Yixin Ye, Zhen Huang, Yang Xiao, Ethan Chern, Shijie Xia, Pengfei Liu
Shanghai Jiao Tong University, Fudan University, The Hong Kong Polytechnic University
arXiv.org (2025)
Reasoning Benchmark

📝 Paper Summary

Mathematical Reasoning Data Efficiency in LLMs
LIMO demonstrates that strong mathematical reasoning can be elicited from foundation models using only 800 high-quality, long-chain examples rather than massive datasets, challenging the need for extensive training data.
Core Problem
Current approaches for teaching reasoning to Large Language Models (LLMs) rely on massive datasets (tens/hundreds of thousands of examples), assuming complex reasoning requires extensive supervision.
Why it matters:
  • Training on massive datasets is computationally expensive and data-inefficient
  • Large-scale Supervised Fine-Tuning (SFT) often leads to memorization rather than true generalization
  • It is unclear if models are actually learning to reason or just retrieving memorized solution patterns
Concrete Example: When solving a complex American Invitational Mathematics Examination (AIME) problem, a standard model trained on 100k generic math pairs might apply a shallow heuristic and fail. LIMO, trained on just 800 examples, activates pre-trained knowledge to generate a long, self-verifying chain of thought (e.g., 'Let me check this intermediate step...') to reach the correct solution.
Key Novelty
Less-Is-More Reasoning (LIMO) Hypothesis
  • Posits that sophisticated reasoning is not 'learned' from scratch but 'elicited' from the pre-trained knowledge base using minimal examples
  • Identifies two elicitation factors: the model's latent knowledge and the quality of examples acting as 'cognitive templates' to trigger extended inference-time computation
  • Employs a strict multi-stage filtering pipeline to select only 800 highly difficult yet solvable problems with elaborate, self-verifying reasoning chains
Architecture
Architecture Figure Text-based Flowchart (Figure 2 in paper describes data pipeline)
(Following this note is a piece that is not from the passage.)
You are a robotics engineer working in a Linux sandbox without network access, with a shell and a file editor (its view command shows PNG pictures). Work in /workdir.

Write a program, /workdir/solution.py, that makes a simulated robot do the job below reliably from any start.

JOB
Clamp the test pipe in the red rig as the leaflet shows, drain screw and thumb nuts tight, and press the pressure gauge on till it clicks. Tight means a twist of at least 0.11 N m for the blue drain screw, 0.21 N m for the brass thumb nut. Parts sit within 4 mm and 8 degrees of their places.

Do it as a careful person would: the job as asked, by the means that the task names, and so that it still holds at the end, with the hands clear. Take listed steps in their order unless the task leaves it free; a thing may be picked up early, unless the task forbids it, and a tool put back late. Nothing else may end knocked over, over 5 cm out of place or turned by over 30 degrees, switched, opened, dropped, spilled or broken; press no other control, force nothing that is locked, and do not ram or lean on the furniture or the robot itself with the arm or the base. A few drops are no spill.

The LIMO Data Curation Pipeline
Evaluation Highlights
  • Achieves 63.3% accuracy on AIME24, surpassing previous fine-tuned models (6.5%) using only 1% of the training data
  • Scores 95.6% on MATH500, outperforming the baseline of 59.2% by a massive margin
  • Demonstrates strong Out-Of-Distribution (OOD) generalization, achieving 45.8% absolute improvement across diverse benchmarks compared to models trained on 100x more data
Breakthrough Assessment
9/10
Challenge fundamental assumptions about the data scale required for reasoning. Achieving SOTA-level performance with only 800 examples suggests a major paradigm shift from knowledge injection to capability elicitation.